Mood: a-ok
Topic: Pseudoscientific Musings
Nice, huh? It was selected as a Feature Picture by Wikimedia Commons (Wikipedia's media dump) but for some reason all efforts to nominate it as an FP on Wikipedia proper are stymied.
I bring this up not just because I love to use the word 'stymied' in a sentence (and I do) but because I have a hard time understanding the rationale for not FP-ing the thing: some naysayers claim that much better and higher-resolution pictures of the eye can be taken for Wikipedia's use.
Ooookay: but right now that's the best eye image they've got, and I wouldn't poo-poo the act of taking a photo of the human eye: it's not as easy as it looks. After attempting the act myself I'm convinced that the resolution of that photo is damn-well excellent. If it's beatable as an image, it ain't beatable by much.
For all my attempts I couldn't manage half the resolution power of that image (granted my camera's not as good, but it is usually excellent with extreme close-up shots). Lighting issues are a nightmare, eyelashes get in the way and hog the focus, shit gets reflected off the eye and into the picture (especially the camera itself: I've got a stack of pictures where my pupil proudly states that it's a product of the Canon corporation...)

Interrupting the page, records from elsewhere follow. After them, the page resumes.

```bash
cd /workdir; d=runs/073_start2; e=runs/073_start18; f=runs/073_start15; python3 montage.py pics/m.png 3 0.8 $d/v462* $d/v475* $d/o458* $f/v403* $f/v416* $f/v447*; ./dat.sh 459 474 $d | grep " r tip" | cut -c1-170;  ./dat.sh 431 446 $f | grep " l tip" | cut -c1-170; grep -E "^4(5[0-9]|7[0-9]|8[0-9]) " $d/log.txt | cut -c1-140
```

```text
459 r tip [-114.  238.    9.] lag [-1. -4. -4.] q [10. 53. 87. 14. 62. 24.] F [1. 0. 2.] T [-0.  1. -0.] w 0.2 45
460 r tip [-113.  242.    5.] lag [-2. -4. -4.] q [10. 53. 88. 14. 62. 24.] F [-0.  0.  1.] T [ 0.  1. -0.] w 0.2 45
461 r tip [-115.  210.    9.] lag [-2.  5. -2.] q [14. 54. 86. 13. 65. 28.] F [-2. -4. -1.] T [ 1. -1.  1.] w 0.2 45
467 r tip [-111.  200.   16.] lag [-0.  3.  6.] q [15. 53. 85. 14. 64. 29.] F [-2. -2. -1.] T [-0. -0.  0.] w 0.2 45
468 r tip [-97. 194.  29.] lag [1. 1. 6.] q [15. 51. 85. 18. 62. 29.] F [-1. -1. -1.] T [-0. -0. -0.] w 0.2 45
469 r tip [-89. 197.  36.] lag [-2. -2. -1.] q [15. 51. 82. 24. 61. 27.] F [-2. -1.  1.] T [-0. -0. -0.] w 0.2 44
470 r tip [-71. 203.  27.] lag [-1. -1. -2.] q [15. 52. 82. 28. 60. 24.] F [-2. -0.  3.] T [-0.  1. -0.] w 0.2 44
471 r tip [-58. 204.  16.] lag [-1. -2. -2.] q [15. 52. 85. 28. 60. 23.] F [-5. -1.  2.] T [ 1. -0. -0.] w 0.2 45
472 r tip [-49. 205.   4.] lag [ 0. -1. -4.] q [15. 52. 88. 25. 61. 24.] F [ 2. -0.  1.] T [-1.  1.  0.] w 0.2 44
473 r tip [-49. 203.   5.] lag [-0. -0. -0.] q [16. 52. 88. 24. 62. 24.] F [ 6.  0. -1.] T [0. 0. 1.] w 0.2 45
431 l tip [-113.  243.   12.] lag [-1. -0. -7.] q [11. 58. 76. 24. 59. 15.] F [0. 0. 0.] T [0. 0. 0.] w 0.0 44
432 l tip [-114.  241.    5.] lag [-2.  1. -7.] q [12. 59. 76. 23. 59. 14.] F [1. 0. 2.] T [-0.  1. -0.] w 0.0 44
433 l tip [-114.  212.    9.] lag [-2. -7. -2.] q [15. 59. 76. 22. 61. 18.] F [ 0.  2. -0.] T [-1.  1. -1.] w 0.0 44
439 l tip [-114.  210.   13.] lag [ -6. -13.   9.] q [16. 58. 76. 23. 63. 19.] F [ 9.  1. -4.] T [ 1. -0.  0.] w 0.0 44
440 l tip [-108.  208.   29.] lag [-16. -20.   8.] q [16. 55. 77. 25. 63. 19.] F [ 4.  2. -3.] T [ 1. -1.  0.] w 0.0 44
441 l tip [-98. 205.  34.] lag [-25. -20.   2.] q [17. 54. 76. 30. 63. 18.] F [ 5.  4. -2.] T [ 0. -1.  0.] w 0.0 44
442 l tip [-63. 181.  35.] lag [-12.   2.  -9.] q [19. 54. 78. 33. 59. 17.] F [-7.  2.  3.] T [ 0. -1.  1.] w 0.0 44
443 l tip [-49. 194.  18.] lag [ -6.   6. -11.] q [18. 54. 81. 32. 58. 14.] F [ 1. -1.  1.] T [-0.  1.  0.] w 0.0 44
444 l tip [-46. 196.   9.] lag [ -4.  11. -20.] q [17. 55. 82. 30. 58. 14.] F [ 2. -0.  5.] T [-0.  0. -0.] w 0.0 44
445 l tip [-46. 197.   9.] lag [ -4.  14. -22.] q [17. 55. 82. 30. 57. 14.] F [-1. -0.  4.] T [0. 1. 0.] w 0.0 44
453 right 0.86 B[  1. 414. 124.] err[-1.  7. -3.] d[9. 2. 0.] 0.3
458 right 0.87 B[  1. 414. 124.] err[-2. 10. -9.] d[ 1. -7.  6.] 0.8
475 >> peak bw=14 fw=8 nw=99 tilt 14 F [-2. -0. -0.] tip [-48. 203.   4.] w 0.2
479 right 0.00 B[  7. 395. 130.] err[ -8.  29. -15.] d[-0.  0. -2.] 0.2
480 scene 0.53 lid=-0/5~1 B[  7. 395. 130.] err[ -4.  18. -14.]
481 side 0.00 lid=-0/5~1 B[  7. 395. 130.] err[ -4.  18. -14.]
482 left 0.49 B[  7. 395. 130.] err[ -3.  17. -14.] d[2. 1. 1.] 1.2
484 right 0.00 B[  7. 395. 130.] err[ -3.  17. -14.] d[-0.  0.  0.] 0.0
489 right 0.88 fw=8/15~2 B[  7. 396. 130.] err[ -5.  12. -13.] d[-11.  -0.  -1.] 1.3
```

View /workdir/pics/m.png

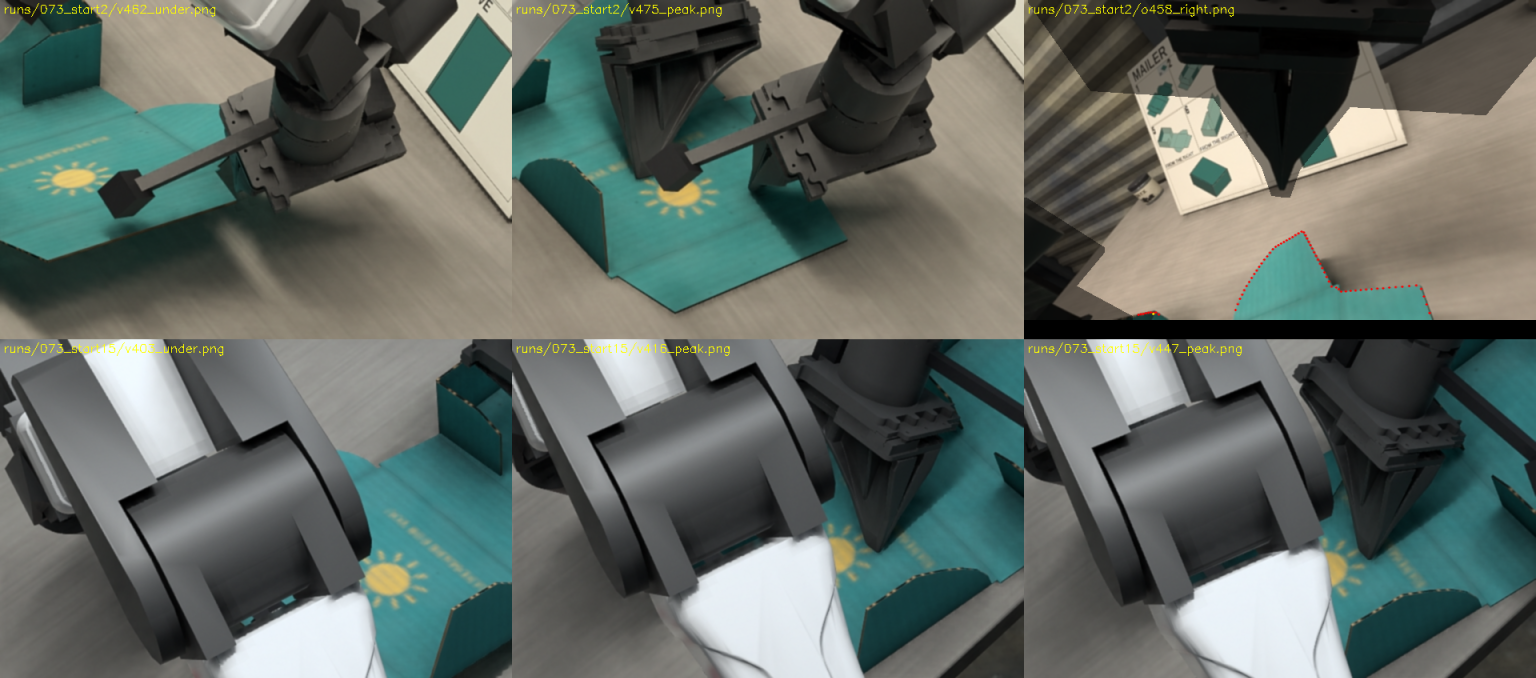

I've given up on getting a really crisp eye shot. The best I could do is take two of my better attempts and false-color the things; makes 'em interesting enough to overcome their lack of clarity, anyway...
^ The lightsource got into this one (that long black smudge on the left). I have neither the proper equipment nor the expertise with lighting issues to fix that...
^ At least you get some nice blood vessels with this one. The light was visible on it as well, but here I cheated and smoothed-out the left side. You can see the rim of the camera circling the pupil about a third of the way outside the iris. I didn't notice it 'till I was finished coloring. To hell with it...
These pics are 800 x 600, but the originals are a massive 2560 x 1920. Doesn't matter, though: it's all grains and blurs at that resolution.
Anyway: my own attempts make me appreciate that image a whole lot more...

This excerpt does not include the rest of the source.